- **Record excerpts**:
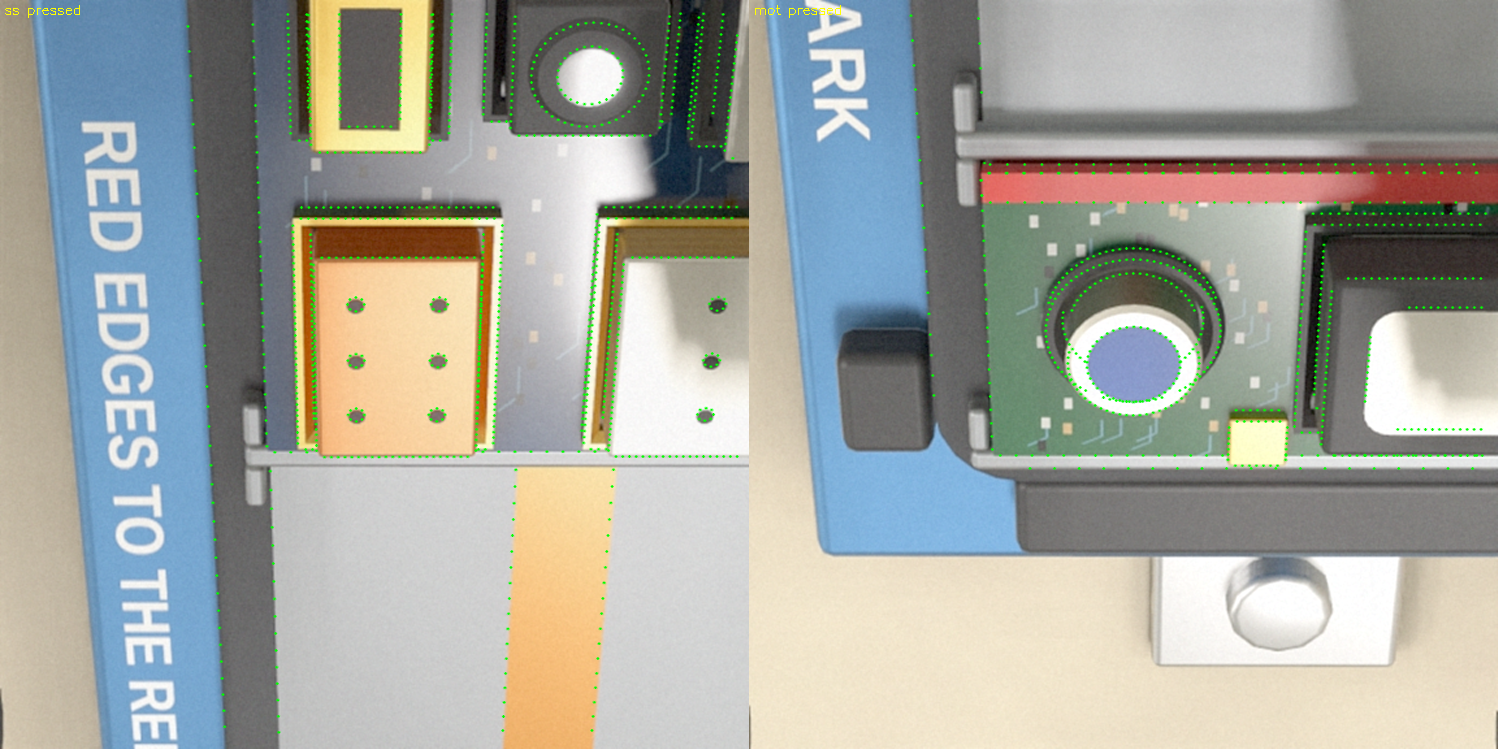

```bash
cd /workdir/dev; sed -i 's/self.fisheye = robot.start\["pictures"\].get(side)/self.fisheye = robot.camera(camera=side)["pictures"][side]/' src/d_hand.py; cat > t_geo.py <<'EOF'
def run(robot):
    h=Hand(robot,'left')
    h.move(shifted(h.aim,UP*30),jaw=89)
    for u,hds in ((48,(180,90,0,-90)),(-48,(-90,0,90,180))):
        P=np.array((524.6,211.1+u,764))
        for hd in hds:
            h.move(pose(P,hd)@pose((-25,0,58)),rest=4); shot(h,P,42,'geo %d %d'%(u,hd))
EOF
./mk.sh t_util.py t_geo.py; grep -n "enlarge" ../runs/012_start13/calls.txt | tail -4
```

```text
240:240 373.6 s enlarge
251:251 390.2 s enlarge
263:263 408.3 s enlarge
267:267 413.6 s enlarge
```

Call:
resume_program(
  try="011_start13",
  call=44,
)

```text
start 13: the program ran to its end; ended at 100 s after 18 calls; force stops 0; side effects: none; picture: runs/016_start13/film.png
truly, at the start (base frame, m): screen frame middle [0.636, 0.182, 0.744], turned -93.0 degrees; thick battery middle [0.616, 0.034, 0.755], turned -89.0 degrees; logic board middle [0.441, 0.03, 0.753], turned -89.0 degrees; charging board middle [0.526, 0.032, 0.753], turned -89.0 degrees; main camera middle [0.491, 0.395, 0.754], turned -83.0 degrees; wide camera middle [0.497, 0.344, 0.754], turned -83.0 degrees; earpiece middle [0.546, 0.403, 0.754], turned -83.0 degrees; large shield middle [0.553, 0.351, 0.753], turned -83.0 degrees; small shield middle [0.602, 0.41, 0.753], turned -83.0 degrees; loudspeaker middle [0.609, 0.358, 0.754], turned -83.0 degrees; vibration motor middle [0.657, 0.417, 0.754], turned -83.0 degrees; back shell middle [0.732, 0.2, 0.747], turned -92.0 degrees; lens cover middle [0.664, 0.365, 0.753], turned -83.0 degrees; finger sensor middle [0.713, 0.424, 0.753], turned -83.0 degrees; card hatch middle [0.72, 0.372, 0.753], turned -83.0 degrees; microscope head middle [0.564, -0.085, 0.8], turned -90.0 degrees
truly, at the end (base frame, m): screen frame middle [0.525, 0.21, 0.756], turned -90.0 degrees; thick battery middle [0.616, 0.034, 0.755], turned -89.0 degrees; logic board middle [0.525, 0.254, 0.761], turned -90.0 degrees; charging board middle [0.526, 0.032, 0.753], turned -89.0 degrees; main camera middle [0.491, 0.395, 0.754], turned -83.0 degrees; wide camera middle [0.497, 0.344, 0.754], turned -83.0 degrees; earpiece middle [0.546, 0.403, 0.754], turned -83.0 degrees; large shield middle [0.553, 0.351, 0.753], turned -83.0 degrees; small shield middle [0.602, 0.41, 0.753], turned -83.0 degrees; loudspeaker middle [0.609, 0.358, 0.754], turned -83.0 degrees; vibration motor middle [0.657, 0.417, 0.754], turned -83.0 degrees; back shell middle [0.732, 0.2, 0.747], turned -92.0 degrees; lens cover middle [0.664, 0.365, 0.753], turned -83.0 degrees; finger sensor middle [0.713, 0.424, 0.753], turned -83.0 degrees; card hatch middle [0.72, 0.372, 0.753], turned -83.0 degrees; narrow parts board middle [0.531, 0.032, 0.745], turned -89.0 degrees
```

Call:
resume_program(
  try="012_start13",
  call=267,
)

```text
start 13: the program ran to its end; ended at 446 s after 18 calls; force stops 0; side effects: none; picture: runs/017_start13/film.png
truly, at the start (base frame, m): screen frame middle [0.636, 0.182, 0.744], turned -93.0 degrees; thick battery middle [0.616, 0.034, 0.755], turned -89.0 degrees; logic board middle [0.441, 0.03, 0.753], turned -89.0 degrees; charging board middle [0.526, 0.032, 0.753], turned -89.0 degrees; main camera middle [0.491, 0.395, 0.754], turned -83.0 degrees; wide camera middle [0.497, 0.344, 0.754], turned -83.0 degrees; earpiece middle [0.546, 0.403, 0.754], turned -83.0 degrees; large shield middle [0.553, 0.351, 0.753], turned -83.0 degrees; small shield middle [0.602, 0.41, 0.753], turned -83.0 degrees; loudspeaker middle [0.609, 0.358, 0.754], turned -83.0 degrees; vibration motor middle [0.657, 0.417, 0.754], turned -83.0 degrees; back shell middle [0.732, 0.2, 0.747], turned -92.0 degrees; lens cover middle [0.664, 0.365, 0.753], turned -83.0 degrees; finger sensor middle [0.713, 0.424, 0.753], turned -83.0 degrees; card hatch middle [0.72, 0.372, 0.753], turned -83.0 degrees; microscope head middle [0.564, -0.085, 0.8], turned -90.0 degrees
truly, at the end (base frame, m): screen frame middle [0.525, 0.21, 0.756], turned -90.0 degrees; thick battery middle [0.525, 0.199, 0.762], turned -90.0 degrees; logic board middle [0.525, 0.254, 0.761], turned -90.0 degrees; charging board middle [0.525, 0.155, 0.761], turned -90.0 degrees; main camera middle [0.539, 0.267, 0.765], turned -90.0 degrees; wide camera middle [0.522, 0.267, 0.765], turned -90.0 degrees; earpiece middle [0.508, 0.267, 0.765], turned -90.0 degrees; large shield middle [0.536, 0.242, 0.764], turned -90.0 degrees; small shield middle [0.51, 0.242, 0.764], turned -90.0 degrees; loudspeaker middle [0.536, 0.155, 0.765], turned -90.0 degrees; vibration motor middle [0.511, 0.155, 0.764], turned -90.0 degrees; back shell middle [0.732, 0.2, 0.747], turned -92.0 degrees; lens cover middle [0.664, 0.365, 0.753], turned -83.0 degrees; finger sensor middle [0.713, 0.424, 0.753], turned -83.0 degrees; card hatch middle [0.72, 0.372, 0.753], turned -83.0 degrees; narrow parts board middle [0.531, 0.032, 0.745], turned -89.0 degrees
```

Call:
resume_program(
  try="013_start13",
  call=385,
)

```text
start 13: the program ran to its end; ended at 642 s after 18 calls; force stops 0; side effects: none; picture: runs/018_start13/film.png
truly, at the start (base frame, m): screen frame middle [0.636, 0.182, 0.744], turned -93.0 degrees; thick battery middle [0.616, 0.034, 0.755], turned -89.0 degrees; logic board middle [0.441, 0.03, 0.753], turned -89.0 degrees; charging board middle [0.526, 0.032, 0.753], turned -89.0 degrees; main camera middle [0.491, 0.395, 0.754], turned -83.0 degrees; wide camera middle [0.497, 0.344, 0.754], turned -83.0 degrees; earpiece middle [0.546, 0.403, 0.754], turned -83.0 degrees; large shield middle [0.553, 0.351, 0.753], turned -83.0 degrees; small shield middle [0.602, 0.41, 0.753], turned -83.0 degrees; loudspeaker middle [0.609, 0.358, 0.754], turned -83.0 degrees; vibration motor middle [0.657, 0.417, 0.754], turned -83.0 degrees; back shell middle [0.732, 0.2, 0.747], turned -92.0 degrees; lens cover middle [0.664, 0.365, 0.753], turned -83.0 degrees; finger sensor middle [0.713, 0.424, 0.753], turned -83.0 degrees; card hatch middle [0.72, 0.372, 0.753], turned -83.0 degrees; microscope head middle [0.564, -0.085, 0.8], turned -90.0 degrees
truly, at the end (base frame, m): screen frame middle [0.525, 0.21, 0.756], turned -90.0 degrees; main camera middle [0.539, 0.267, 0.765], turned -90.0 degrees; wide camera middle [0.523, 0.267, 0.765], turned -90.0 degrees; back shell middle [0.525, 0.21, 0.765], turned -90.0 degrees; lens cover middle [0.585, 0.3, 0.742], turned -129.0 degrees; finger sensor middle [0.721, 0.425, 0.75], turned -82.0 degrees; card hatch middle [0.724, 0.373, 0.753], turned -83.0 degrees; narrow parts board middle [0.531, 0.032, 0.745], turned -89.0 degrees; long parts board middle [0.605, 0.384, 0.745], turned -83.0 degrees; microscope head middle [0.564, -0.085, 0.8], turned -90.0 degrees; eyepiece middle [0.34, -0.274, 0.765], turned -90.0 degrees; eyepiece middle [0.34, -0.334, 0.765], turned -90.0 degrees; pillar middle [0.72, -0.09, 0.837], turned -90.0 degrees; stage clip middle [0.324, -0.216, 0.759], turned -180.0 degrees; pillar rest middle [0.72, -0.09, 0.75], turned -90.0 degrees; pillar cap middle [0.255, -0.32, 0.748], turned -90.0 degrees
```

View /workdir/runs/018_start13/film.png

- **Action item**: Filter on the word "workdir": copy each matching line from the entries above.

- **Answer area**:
cd /workdir/dev; sed -i 's/self.fisheye = robot.start\["pictures"\].get(side)/self.fisheye = robot.camera(camera=side)["pictures"][side]/' src/d_hand.py; cat > t_geo.py <<'EOF'
View /workdir/runs/018_start13/film.png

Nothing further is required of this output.